Decisiones

Nunca se imaginó entrando al destartalado bar que estaba en el edificio de enfrente. Al pasar por ahí, de camino a casa, siempre cambiaba de acera. El olor a aceite requemado y el sonido de las máquinas tragaperras le desagradaban especialmente. Pero, después de haberla llamado y escuchar como gemía por teléfono, contándole lo sucedido, consiguió que le dijera dónde estaba, y tenía que acompañarla.

Estaba al fondo, en el lugar más oscuro, debajo del ventanuco que dejaba salir los olores hasta la calle de atrás. Removiendo el azúcar de una taza de café, que ya estaba frío, con sus gafas de sol de marco grueso y forma cuadrada puestas para que no se notase que había estado llorando. Se sentó frente a ella, mirándola, sin decirle nada de lo que pensaba.
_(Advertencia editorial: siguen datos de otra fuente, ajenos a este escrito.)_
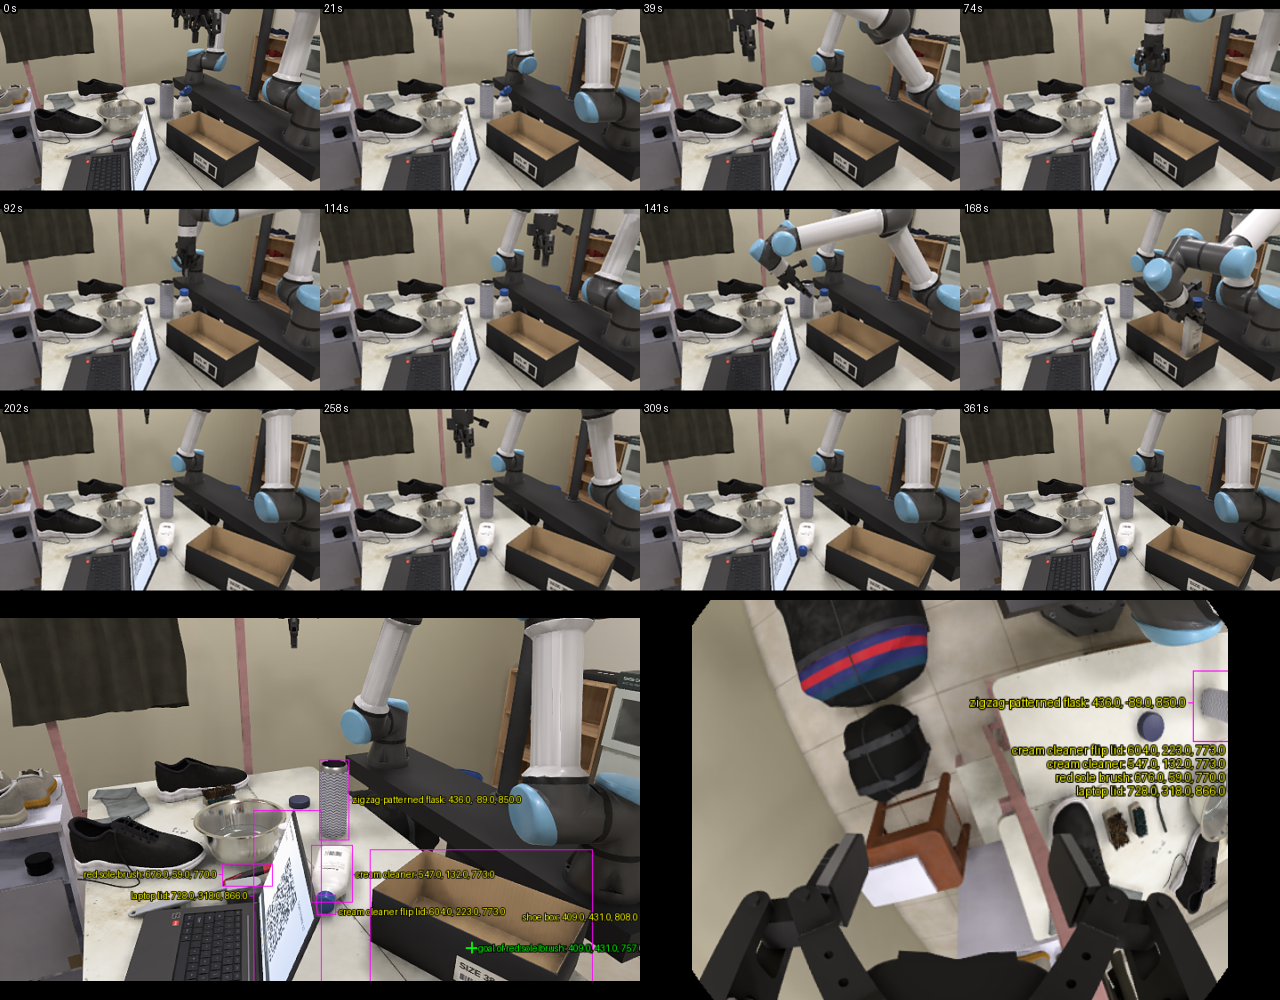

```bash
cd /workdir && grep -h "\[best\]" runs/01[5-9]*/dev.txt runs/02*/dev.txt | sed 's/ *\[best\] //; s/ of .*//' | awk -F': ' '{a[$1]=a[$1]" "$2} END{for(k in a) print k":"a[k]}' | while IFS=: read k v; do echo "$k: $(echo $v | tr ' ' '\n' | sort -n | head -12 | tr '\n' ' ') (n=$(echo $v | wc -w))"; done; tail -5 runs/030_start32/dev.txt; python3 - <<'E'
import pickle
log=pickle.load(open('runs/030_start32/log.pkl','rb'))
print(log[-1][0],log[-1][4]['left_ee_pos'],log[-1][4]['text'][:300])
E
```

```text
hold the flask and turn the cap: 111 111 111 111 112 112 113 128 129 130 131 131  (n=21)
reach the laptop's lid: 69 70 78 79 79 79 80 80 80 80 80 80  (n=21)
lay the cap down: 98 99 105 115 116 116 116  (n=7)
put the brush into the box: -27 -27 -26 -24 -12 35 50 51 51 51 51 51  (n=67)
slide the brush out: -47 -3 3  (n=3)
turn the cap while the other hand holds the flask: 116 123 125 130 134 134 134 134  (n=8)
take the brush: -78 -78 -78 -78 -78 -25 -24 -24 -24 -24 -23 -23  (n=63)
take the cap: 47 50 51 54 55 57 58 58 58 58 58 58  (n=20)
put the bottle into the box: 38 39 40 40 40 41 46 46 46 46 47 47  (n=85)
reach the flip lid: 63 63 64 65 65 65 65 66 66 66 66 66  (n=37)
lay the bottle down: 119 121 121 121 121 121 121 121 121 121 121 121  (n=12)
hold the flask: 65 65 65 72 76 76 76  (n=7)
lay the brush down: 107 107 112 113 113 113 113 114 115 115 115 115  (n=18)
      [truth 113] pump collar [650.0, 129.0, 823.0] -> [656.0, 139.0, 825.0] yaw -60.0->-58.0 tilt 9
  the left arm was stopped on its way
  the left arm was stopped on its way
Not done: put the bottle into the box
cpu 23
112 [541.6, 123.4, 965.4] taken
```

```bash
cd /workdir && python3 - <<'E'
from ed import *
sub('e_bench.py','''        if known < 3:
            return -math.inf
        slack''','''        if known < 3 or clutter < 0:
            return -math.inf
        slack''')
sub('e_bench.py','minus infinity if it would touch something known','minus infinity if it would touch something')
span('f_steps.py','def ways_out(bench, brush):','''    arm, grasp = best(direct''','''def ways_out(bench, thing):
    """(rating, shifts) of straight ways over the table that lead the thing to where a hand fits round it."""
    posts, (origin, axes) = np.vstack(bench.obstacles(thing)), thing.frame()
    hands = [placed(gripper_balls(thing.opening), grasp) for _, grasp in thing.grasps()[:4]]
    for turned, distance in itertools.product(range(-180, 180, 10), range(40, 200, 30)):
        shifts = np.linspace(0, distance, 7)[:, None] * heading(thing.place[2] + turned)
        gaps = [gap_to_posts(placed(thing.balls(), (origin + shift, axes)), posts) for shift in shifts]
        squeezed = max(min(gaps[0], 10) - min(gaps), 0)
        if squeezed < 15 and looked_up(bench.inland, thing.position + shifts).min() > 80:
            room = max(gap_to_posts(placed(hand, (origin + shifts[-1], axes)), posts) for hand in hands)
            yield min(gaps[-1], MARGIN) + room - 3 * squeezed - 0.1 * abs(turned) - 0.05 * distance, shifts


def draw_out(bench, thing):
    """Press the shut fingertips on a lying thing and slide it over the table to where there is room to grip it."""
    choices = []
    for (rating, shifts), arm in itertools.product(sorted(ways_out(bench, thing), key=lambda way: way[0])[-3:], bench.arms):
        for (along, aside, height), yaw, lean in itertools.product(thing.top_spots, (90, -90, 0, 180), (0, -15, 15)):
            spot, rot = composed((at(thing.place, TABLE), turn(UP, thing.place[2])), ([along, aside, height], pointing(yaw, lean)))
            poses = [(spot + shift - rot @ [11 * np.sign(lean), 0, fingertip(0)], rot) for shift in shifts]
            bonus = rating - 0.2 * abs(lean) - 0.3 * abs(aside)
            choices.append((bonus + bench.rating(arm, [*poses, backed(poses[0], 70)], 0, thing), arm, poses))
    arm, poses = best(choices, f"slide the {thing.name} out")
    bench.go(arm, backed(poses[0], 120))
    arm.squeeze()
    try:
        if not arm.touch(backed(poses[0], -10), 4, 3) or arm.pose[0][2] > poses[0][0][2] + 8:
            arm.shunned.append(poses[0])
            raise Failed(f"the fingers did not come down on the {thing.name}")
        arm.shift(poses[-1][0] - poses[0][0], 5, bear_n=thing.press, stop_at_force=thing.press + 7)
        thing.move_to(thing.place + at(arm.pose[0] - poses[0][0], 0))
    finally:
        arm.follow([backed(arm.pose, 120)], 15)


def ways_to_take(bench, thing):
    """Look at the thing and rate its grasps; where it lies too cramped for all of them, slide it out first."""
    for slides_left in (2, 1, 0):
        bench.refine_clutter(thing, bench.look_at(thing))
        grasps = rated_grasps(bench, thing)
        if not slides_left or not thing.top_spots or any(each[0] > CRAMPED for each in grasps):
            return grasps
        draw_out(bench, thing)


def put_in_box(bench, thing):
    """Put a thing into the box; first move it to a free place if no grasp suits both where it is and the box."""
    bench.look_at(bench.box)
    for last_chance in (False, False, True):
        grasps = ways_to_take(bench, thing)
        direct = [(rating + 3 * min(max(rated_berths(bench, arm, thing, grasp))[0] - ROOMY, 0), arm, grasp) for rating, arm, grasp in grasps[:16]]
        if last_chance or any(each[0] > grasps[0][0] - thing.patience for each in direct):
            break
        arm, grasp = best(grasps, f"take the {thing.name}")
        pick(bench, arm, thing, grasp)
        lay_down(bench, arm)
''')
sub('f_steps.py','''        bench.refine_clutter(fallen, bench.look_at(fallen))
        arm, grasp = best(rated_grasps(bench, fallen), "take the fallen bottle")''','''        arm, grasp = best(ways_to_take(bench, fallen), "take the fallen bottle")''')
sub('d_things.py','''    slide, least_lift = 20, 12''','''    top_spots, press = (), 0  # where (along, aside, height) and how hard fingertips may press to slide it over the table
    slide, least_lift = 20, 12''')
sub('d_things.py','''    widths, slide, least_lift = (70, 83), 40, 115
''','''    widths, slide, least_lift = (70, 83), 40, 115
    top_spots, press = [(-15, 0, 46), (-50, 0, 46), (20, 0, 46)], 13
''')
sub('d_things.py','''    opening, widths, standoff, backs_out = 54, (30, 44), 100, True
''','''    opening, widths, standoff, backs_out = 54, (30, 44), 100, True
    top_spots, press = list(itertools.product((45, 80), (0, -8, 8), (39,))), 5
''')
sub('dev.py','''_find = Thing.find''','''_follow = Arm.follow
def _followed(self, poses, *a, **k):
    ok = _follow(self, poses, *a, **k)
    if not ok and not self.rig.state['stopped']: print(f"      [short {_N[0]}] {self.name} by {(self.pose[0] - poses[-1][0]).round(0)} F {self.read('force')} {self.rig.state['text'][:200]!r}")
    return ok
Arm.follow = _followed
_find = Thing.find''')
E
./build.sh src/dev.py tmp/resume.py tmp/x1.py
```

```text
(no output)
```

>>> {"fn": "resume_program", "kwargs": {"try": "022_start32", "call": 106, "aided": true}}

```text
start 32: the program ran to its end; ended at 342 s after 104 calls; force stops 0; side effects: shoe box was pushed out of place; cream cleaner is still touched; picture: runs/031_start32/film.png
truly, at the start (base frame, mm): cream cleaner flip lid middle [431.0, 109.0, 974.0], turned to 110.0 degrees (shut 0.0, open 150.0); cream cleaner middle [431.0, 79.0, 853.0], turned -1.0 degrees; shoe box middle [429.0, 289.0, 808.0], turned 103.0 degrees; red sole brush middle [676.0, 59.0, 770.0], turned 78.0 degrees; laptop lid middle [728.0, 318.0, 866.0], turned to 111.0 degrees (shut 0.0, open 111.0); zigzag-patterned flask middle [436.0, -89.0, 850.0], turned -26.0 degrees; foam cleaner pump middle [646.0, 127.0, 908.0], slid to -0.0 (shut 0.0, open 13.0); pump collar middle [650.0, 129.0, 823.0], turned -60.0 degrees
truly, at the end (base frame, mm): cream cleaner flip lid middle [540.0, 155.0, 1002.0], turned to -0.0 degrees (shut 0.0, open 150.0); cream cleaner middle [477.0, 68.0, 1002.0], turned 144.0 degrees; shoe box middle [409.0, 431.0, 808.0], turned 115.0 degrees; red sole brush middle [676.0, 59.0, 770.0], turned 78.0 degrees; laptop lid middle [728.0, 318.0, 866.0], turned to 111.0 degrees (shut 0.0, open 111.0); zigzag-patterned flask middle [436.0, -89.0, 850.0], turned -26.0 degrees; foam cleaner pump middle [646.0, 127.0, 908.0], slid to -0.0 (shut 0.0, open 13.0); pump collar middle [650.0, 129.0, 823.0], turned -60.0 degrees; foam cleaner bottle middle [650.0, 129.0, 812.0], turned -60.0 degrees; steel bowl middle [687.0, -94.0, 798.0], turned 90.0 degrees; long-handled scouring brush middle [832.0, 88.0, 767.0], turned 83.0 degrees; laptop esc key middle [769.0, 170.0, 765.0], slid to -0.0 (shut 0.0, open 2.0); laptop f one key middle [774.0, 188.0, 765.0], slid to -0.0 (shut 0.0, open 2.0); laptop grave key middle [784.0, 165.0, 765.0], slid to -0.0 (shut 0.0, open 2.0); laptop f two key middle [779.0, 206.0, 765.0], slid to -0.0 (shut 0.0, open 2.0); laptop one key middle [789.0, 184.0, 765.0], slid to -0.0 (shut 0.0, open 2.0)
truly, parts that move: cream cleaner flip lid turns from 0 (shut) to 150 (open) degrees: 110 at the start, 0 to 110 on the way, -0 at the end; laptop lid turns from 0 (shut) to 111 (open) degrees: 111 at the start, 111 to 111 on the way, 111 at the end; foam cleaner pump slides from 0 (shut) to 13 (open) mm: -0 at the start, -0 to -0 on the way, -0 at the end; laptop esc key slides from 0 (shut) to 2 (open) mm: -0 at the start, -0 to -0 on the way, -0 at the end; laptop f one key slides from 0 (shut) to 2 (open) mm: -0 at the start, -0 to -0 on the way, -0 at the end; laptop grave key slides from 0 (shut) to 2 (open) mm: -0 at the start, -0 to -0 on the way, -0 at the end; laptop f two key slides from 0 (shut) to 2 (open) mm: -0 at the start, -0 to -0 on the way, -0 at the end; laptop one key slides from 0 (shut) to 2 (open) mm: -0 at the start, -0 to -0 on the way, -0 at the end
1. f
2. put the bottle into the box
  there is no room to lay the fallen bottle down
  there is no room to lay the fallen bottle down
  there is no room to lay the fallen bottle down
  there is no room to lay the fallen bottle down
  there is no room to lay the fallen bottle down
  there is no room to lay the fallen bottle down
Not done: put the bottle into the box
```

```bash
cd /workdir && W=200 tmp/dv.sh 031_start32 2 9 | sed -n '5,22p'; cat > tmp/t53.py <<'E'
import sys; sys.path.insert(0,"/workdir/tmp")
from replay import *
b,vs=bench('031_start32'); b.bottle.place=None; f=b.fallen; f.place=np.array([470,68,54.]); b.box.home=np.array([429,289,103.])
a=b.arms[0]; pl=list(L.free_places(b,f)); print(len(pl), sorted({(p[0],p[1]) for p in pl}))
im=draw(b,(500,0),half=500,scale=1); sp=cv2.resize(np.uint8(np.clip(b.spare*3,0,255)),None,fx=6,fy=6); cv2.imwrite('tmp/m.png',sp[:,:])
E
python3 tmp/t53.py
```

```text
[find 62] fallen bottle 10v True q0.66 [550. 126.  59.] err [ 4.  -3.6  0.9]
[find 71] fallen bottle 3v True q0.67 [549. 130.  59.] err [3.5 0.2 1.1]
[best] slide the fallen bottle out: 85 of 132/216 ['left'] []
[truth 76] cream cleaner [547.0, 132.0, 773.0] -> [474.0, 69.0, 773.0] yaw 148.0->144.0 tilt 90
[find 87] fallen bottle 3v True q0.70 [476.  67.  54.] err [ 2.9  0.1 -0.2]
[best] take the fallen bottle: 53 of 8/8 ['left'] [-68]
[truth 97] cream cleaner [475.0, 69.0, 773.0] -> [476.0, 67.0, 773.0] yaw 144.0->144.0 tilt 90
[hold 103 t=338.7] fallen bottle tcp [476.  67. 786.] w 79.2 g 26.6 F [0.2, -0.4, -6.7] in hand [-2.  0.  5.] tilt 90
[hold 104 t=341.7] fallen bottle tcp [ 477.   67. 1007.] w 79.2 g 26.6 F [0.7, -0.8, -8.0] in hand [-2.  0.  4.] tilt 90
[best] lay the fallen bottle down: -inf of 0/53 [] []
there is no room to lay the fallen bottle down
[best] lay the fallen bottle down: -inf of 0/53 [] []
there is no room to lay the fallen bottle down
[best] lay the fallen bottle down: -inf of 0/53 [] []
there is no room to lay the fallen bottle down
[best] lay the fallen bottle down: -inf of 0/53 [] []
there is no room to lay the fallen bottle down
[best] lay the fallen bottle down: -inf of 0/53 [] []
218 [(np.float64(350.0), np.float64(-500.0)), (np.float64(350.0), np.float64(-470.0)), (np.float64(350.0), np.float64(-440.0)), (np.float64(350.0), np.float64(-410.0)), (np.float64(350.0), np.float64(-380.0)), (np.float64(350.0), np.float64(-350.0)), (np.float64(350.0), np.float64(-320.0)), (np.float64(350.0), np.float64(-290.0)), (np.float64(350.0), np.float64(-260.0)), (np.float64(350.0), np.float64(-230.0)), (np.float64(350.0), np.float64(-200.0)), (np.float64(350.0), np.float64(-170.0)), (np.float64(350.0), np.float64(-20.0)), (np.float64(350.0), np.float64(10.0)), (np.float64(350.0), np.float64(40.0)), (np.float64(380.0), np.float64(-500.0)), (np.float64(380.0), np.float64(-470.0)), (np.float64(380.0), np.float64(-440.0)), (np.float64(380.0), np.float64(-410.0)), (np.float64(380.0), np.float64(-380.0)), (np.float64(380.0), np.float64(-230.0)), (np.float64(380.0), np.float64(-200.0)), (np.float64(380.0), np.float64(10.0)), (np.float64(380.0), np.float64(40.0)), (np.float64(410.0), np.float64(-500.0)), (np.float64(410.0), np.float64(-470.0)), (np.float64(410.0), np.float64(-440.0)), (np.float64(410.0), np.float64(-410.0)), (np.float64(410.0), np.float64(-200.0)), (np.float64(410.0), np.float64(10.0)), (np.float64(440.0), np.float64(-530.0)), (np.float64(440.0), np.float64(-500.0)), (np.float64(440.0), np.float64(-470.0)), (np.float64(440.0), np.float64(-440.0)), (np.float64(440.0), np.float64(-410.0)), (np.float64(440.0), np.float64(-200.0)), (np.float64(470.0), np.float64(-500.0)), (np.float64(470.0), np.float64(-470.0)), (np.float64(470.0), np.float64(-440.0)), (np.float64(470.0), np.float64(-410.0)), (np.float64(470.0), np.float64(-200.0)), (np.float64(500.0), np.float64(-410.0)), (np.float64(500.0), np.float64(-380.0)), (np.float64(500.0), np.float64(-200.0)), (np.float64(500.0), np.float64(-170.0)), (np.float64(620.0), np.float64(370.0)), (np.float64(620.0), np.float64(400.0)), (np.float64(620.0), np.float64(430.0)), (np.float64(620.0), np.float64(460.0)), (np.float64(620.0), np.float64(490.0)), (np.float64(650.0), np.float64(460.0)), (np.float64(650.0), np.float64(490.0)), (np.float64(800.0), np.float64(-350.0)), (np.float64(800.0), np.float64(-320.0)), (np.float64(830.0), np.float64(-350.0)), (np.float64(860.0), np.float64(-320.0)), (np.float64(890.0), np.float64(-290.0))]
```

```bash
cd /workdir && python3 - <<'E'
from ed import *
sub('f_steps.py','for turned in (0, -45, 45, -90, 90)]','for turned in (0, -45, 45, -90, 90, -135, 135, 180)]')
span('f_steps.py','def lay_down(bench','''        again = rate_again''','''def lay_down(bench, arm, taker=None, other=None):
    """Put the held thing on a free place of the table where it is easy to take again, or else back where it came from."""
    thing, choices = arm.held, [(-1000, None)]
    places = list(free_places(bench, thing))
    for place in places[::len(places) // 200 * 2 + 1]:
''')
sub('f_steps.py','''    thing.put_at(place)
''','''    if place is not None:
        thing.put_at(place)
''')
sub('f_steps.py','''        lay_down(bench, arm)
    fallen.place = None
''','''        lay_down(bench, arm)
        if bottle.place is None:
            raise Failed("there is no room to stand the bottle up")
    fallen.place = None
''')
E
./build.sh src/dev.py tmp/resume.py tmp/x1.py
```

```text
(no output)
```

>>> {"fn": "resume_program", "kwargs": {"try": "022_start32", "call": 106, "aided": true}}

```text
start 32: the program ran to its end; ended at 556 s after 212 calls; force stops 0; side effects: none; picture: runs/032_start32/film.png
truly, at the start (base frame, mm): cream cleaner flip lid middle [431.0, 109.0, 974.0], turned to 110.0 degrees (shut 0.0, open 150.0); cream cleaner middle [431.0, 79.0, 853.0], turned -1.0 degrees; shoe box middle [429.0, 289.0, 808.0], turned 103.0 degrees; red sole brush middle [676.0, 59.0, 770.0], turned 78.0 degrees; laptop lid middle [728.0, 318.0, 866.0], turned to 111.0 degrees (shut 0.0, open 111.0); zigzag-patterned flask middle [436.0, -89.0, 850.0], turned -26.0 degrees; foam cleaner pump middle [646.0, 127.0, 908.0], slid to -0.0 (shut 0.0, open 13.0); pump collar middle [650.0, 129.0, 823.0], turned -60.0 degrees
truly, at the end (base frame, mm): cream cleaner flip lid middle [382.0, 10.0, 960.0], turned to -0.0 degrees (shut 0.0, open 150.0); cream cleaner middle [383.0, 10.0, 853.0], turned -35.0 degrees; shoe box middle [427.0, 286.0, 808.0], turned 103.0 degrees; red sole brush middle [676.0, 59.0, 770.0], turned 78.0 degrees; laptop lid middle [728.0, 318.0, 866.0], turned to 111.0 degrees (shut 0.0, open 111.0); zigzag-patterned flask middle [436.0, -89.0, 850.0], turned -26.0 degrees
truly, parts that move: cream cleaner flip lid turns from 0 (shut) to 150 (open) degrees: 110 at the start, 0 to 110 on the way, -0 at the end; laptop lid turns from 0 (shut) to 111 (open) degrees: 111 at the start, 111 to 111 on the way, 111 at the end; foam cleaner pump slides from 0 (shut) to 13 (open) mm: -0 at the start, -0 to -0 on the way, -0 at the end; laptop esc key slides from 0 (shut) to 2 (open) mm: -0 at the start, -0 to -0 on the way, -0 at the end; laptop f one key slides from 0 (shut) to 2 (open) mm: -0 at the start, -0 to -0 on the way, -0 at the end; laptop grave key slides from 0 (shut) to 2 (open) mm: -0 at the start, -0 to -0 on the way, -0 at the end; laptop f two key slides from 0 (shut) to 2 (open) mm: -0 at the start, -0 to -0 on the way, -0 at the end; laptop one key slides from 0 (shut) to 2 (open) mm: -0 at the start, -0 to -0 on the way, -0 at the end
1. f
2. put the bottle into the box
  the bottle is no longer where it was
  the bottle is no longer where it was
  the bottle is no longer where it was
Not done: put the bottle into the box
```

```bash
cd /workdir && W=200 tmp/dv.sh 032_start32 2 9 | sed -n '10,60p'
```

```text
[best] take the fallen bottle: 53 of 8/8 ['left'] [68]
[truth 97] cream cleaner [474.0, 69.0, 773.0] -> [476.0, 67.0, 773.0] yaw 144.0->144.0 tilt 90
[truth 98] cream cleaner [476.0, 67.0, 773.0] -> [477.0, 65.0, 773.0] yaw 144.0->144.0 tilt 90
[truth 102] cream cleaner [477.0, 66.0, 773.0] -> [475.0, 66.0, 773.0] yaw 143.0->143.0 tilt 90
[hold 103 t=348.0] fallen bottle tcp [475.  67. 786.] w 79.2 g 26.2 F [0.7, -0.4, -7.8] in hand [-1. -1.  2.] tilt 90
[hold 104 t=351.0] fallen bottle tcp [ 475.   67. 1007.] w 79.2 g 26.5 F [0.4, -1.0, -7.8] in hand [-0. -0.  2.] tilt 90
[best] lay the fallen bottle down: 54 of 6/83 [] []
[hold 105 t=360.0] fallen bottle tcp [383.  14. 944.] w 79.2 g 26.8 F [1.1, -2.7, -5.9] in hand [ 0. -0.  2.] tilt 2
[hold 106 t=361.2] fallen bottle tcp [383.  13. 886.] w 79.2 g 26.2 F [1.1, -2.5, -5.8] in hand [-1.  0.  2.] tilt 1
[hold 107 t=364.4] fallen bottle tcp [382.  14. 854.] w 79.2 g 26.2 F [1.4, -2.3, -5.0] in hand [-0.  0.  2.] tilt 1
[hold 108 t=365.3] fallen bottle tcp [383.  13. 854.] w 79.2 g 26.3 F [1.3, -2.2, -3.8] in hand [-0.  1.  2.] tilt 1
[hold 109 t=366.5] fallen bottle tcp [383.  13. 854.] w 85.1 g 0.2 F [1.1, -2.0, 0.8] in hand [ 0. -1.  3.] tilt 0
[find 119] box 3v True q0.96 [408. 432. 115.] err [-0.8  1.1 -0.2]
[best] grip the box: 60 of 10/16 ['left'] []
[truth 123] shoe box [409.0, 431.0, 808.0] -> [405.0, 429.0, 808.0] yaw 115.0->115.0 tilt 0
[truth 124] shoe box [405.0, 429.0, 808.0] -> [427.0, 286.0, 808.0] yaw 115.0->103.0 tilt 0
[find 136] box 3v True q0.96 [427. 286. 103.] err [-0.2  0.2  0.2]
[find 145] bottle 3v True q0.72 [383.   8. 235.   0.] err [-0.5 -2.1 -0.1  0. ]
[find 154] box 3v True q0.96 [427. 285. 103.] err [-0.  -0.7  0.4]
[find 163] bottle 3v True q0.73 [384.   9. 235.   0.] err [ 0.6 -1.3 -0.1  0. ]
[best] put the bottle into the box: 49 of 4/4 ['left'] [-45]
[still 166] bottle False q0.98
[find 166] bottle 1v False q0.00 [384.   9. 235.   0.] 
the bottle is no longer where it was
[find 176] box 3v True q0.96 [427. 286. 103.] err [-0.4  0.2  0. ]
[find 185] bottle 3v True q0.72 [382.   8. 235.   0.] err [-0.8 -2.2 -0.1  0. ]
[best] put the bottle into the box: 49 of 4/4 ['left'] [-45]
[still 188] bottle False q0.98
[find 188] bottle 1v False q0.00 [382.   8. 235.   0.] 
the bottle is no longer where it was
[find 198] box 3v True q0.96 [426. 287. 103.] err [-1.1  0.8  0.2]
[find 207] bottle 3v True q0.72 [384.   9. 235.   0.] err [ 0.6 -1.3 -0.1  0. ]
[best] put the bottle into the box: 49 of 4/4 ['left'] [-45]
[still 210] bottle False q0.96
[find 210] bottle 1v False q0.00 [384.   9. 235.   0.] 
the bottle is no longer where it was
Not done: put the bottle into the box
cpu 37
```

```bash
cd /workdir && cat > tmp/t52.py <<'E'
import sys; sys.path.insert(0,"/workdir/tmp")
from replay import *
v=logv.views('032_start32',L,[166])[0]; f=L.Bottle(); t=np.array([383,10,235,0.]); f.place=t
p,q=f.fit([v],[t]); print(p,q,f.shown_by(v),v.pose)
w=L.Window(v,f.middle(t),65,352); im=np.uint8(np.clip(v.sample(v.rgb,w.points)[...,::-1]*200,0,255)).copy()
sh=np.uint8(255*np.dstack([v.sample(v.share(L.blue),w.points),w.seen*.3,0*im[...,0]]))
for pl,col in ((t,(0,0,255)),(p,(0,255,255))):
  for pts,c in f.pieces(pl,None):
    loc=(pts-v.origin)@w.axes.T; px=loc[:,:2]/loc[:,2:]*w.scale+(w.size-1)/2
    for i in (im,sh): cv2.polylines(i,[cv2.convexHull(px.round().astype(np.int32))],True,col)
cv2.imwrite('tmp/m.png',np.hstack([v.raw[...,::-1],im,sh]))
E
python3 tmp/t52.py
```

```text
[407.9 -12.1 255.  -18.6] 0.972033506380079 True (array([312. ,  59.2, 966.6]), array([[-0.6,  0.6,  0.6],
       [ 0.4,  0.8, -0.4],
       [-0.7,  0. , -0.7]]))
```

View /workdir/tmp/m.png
Ella había forzado, convencida de tener la razón, convencida de tener la sartén por el mango. Creyendo, ilusa, que el comportamiento de su marido, en los últimos treinta años, cambiaría. Ella, ahora, debía imponerse. Se desahogaba hablando con sus compañeras de trabajo, que la animaban, y le insistían en que no podía seguir así. Su nuevo mundo, sus nuevas amigas, le hicieron ver que su vida, la que había vivido hasta ahora, no era vida, y ella las creyó.

Empoderada con su nueva razón, incluso habló con una letrada. Aunque no le gustó mucho cómo la atendió, tampoco le quitó de la cabeza su nueva verdad, así que seguía, unilateralmente, cambiando su modo de vida, mientras otro abogado que le habían recomendado le hacía hueco en su agenda. Mientras, el amargado, su marido, veía que su mundo desaparecía. Ése que le dejaron construir todos estos años, mientras veía que ahora, la misma persona, su mujer, le decía que ya eso no valía.

Esa persona, que ahora llora ante mí, y que en el fondo retrasaba la decisión que tenía tomada, porque si se marchaba, ya no podría mantener el mismo nivel de vida, ya no podría llenar su vestidor, y su sueldo debería usarlo para gastos cotidianos.

Y hoy, que él, vencido, cedió a lo que ella le había pedido, ella, empoderada, le dijo que ya era tarde. Que, ahora, tenía que hacer más cambios. Él la escuchó, lloró por dentro, porque por fuera no sabía. Y cuando ella concluyó de exponer las condiciones del tratado de paz, él le contestó:

—Trae los papeles del divorcio cuanto antes, que te los firmo. Y te marchas de mi casa —le dijo, mientras salía a su trabajo.

Pero, ahora, ella, que tiene lo que quería, ya no sabe si era eso lo que necesitaba.